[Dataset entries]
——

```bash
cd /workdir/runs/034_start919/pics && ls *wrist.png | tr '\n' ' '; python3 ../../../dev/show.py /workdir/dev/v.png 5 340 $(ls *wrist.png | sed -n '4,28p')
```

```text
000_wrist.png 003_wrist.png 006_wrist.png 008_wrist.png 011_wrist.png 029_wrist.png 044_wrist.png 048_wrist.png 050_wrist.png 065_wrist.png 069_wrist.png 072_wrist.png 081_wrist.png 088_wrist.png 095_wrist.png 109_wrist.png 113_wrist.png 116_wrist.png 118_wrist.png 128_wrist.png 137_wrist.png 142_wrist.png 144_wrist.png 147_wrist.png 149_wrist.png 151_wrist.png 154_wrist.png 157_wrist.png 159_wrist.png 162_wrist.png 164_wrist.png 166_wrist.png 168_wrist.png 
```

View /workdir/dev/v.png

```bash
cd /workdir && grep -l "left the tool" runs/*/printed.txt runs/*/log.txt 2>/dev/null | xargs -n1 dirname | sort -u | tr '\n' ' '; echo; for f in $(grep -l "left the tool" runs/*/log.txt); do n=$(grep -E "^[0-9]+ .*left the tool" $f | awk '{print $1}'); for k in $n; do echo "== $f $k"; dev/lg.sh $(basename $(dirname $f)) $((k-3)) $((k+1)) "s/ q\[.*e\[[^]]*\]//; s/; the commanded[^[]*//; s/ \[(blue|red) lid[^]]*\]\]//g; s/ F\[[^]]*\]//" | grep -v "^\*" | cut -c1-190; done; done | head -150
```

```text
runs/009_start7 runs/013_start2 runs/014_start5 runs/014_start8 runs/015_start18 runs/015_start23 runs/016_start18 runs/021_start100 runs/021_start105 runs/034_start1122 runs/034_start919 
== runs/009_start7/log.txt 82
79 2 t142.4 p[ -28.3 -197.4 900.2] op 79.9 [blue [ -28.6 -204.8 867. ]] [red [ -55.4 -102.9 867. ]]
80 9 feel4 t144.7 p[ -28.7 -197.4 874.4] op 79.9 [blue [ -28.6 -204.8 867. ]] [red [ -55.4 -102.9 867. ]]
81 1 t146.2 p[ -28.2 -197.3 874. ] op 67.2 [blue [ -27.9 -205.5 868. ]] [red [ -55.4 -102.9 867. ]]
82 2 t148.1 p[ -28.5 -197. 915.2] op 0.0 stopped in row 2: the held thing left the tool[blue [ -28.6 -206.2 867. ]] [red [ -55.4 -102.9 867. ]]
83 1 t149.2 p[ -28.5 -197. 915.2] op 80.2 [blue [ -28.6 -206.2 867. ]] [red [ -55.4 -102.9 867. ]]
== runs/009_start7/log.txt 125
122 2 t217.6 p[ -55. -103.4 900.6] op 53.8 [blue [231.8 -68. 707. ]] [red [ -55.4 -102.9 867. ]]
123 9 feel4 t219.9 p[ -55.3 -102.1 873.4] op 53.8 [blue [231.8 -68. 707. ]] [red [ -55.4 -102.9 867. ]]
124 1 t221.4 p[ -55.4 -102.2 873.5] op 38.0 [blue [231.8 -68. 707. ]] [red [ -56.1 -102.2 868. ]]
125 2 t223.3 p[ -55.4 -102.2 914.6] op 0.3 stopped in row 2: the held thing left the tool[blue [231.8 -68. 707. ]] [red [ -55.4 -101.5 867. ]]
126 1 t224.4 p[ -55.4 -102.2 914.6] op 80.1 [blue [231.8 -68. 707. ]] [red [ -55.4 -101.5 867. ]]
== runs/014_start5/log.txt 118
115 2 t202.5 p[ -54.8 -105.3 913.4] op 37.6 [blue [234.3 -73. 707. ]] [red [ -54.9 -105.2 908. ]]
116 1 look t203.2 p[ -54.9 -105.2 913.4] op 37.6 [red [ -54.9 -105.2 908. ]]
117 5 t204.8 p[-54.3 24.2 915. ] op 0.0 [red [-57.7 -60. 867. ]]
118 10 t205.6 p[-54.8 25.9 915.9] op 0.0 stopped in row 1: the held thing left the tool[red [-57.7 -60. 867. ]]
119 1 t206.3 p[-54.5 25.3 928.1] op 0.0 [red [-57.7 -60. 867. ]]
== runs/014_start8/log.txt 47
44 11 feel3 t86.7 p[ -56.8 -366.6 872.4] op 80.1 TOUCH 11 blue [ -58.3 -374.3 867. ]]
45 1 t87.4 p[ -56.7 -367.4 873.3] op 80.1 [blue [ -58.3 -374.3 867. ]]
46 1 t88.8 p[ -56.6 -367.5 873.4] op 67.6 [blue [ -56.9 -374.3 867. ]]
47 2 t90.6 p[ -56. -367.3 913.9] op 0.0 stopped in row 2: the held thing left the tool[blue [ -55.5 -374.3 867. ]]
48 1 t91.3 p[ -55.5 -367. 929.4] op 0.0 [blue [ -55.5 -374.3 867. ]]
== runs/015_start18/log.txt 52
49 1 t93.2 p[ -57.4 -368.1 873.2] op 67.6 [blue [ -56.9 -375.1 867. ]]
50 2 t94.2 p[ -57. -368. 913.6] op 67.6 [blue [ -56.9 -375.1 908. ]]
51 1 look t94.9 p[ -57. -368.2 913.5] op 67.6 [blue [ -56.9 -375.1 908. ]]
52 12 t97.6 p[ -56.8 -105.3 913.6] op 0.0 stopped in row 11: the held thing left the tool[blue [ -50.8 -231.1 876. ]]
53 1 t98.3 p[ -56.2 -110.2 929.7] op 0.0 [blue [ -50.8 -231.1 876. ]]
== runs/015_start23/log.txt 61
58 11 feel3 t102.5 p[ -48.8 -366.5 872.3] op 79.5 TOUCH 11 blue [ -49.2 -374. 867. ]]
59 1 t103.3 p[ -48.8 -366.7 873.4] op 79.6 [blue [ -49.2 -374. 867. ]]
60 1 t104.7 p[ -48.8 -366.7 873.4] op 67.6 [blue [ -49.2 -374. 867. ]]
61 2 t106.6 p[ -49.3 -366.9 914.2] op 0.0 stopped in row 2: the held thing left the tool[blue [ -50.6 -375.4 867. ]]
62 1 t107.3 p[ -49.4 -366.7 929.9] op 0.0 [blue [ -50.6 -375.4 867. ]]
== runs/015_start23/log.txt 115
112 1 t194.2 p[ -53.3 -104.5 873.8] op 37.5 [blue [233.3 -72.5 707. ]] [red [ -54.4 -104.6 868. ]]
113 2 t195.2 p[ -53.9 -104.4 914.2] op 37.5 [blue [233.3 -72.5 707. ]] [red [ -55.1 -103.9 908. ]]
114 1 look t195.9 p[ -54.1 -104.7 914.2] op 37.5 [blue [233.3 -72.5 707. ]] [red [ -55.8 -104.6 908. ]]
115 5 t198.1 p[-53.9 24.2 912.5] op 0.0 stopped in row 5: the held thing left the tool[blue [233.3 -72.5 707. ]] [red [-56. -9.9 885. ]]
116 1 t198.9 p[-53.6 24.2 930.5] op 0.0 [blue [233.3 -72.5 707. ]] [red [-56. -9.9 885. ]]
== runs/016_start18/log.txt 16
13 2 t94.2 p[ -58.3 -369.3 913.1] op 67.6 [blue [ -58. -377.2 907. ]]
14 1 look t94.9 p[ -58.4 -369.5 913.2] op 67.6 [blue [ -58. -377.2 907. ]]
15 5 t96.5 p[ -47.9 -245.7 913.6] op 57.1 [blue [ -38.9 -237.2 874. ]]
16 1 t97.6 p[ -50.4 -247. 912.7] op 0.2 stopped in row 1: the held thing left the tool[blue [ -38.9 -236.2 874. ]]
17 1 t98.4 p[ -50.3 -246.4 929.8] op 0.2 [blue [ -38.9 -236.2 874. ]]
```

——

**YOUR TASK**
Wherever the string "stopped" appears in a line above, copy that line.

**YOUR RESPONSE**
82 2 t148.1 p[ -28.5 -197. 915.2] op 0.0 stopped in row 2: the held thing left the tool[blue [ -28.6 -206.2 867. ]] [red [ -55.4 -102.9 867. ]]
125 2 t223.3 p[ -55.4 -102.2 914.6] op 0.3 stopped in row 2: the held thing left the tool[blue [231.8 -68. 707. ]] [red [ -55.4 -101.5 867. ]]
118 10 t205.6 p[-54.8 25.9 915.9] op 0.0 stopped in row 1: the held thing left the tool[red [-57.7 -60. 867. ]]
47 2 t90.6 p[ -56. -367.3 913.9] op 0.0 stopped in row 2: the held thing left the tool[blue [ -55.5 -374.3 867. ]]
52 12 t97.6 p[ -56.8 -105.3 913.6] op 0.0 stopped in row 11: the held thing left the tool[blue [ -50.8 -231.1 876. ]]
61 2 t106.6 p[ -49.3 -366.9 914.2] op 0.0 stopped in row 2: the held thing left the tool[blue [ -50.6 -375.4 867. ]]
115 5 t198.1 p[-53.9 24.2 912.5] op 0.0 stopped in row 5: the held thing left the tool[blue [233.3 -72.5 707. ]] [red [-56. -9.9 885. ]]
16 1 t97.6 p[ -50.4 -247. 912.7] op 0.2 stopped in row 1: the held thing left the tool[blue [ -38.9 -236.2 874. ]]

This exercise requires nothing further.